The advent of checkpoint immunotherapy has revolutionised the treatment of solid cancers, resulting in durable responses in a number of patients. However the majority of patients do not respond to treatment, underscoring the need to better understand the mechanisms that underlie the immunological response to cancer. T cell receptor (TCR) repertoire analysis and immune checkpoint mapping are powerful tools to study the anti-tumoural immune response. This thesis explores the TCR repertoire and immune checkpoint landscape in muscle invasive bladder cancer (MIBC), non-small cell lung carcinoma (NSCLC) and metastatic melanoma. In patients with MIBC, immune checkpoint mapping and TCR repertoire analysis revealed similarities between lymphocytes in the urine and bladder tumour microenvironment.

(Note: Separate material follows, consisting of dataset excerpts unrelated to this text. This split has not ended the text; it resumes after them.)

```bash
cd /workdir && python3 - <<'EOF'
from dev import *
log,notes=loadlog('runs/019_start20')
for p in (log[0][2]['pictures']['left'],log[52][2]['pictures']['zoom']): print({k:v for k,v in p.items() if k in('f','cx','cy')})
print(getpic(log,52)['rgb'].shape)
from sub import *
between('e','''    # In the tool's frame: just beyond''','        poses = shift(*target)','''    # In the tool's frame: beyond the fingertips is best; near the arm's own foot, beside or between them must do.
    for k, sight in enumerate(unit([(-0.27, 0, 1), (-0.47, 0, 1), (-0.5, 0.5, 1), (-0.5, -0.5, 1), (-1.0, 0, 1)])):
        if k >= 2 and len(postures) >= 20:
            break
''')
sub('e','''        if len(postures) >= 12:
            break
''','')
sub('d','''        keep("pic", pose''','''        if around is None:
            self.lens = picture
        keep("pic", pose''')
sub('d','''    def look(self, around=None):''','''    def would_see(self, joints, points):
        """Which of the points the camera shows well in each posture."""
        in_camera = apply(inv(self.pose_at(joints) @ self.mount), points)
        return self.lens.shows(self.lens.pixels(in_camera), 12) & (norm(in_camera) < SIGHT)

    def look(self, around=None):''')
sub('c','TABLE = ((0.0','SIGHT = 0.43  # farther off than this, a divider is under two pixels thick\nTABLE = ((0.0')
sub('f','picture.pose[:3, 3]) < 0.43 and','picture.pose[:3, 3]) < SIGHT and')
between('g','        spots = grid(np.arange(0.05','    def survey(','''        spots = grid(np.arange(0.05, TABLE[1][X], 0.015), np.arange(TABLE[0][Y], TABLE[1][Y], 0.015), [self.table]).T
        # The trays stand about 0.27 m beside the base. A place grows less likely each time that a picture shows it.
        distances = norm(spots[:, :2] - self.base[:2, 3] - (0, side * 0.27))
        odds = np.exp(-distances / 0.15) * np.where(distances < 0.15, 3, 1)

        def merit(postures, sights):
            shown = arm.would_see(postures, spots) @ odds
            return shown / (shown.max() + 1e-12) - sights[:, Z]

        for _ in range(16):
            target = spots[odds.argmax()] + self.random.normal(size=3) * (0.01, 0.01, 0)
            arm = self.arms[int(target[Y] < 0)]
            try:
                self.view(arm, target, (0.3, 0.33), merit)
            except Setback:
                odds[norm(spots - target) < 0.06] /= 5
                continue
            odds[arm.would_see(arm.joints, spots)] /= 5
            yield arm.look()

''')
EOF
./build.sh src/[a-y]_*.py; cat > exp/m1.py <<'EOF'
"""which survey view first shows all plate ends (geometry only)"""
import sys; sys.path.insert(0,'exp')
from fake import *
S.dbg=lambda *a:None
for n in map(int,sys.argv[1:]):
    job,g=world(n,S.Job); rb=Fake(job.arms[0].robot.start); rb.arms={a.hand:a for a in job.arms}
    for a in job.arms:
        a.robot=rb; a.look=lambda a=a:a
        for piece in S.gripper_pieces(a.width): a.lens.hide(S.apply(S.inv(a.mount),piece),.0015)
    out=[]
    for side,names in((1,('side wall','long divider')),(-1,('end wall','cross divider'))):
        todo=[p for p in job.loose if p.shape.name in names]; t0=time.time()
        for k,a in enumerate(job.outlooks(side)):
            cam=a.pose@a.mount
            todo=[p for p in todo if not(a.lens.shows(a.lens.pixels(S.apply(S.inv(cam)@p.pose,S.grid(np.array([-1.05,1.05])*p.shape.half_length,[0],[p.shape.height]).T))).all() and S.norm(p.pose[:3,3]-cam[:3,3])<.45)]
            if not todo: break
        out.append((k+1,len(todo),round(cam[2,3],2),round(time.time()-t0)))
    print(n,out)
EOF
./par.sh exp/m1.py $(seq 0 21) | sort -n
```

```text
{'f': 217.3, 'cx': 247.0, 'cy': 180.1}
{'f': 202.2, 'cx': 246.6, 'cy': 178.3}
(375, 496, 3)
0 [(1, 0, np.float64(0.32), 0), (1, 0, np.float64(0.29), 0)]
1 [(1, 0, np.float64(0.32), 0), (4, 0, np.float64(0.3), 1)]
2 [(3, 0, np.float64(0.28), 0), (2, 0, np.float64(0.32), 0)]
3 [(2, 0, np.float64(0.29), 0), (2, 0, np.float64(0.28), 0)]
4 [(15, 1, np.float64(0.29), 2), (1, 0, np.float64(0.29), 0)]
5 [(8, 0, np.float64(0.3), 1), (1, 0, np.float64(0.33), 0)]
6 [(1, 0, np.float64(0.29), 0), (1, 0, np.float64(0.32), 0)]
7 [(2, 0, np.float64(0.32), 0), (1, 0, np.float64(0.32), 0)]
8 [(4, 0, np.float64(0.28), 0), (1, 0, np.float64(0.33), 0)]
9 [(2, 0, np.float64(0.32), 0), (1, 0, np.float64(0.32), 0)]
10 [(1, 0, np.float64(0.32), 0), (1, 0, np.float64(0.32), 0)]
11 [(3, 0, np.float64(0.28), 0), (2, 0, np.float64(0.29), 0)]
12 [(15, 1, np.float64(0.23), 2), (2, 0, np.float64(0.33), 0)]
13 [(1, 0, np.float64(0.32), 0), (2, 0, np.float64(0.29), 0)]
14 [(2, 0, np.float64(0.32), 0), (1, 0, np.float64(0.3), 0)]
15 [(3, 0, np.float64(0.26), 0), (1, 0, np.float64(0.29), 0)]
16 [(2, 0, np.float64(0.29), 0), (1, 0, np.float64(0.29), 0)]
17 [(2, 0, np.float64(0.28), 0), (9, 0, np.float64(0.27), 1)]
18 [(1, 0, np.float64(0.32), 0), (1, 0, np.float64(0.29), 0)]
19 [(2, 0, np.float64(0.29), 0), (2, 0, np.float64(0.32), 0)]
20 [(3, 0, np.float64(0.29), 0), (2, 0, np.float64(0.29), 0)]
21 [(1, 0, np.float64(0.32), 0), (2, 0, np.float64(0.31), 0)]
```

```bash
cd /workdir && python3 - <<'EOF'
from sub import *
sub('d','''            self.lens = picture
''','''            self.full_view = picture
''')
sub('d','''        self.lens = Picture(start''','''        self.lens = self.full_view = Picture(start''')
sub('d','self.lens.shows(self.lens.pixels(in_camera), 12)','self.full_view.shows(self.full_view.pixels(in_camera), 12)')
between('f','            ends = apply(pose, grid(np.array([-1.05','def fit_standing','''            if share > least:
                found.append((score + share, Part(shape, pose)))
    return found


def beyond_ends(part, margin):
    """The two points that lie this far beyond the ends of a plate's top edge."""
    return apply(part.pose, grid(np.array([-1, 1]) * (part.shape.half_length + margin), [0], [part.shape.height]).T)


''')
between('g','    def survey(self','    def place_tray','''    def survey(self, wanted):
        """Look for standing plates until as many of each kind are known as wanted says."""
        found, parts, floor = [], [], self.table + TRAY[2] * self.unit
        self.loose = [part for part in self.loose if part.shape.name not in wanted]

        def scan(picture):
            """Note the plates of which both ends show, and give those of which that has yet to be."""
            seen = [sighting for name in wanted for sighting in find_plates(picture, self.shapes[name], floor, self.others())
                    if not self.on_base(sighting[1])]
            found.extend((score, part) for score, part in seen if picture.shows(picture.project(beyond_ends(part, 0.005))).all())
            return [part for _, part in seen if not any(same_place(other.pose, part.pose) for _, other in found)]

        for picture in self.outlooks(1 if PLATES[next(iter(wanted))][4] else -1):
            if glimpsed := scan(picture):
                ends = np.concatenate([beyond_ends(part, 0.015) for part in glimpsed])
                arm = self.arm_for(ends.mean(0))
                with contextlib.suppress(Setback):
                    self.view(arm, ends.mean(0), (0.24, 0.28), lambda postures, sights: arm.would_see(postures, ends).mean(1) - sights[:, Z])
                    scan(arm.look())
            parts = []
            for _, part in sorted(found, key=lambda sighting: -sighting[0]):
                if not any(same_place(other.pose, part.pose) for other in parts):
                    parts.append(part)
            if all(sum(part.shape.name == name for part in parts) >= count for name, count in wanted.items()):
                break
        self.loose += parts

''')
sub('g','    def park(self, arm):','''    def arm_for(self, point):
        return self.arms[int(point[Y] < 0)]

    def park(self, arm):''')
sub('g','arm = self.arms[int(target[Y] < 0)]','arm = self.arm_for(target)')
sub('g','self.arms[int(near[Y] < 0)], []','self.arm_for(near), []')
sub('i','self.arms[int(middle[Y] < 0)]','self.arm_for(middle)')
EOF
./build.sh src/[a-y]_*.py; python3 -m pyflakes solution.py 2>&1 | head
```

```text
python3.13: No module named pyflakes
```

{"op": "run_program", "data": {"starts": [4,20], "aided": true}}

Urine-derived lymphocytes may therefore provide a non-invasive immune biomarker to track the evolution of the immune landscape in MIBC. The lung TRACERx study is a prospective study exploring the cancer genome evolution of early stage NSCLC. The TCR repertoire of multi-region tumour specimens was found to be distinct to non-tumour lung and PBMC. TCR repertoire heterogeneity amongst TCRs preferentially expanded in the tumour, was correlated to intratumoural genomic heterogeneity. Intratumoural TCR expansion enriched for a tumour reactive T cell phenotype. These observations suggest a dynamic intra-tumoural T cell response related to the mutational landscape of NSCLC. The immune checkpoint landscape of treatment naive and anti-PD-1 treated metastatic melanoma patients was assessed by multiparametric flow cytometry. The checkpoint phenotype of PD-1 expressing tumour infiltrating lymphocytes (TILs) in treatment naive samples was heterogeneous. Drug bound effector TILs in anti-PD-1 treated melanoma co-expressed multiple immune checkpoint molecules that may have contributed to treatment resistance. Immune checkpoint mapping of CD8+ and CD4+FoxP3- cells and CD4+FoxP3+ (regulatory T cells) revealed differences in the expression level and frequencies of key co-inhibitory and co-stimulatory molecules. TCR repertoire analysis and T cell immune checkpoint mapping provide valuable and complementary tools for analysis of the immune response to solid cancers.